Namun, kemudian sejumlah anggota Komisi III DPR tidak ingin RKUHP yang materinya sudah disetujui di tingkat I oleh DPR periode 2014-2019 langsung disahkan. Salah satu penyebabnya karena masih banyak pasal di RKUHP yang dipermasalahkan oleh publik. Mereka pun berjanji akan membuka kembali ruang pembahasan terhadap pasal-pasal itu.
Selain Komnas HAM, kelompok masyarakat sipil yang tergabung dalam Aliansi Nasional Reformasi KUHP juga meminta DPR menunda pembahasan RKUHP dan fokus pada penanganan Covid-19.
Peneliti Institute for Criminal Justice Reform (ICJR), Genoveva Alicia, menekankan, masih banyak pasal kontroversial di dalam RKUHP sehingga sebaiknya tidak dipaksakan untuk dibahas.
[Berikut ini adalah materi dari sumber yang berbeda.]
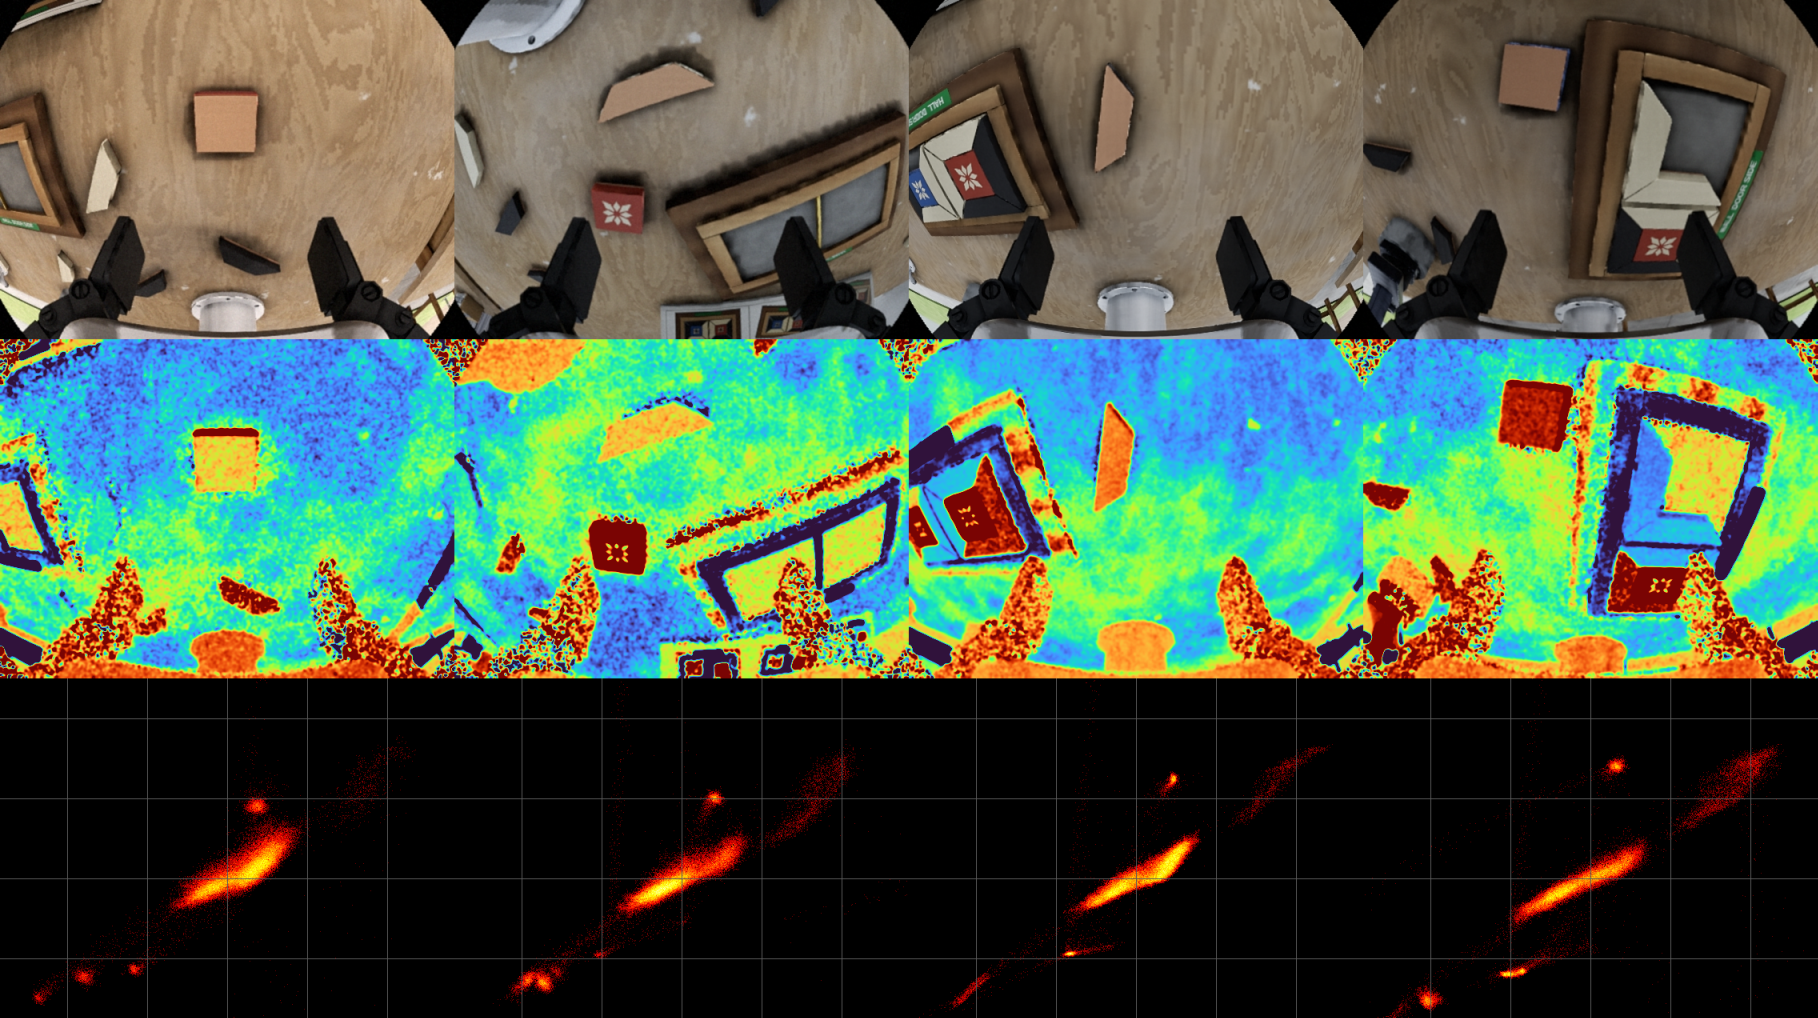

Pasal bermasalah itu di antaranya penghinaan presiden dan pemerintah, larangan mempertunjukkan alat kontrasepsi, perzinaan, penggelandangan, aborsi, tindak pidana korupsi, penghinaan terhadap pengadilan, makar, tindak pidana terhadap agama, tindak pidana narkotika, serta pelanggaran HAM berat.
”Pandemi ini tidak boleh dijadikan kesempatan untuk mengesahkan RUU yang masih mengandung banyak permasalahan dan tidak dibahas secara inklusif,” kata Genoveva.
Pembahasan RKUHP, lanjut Genoveva, belum melibatkan banyak pihak. Selama ini pembahasan hanya fokus dilakukan oleh ahli-ahli hukum pidana tanpa mempertimbangkan pendapat dari bidang ilmu lain yang terdampak, seperti bidang kesehatan, kesehatan masyarakat, kriminologi, pariwisata, dan ekonomi.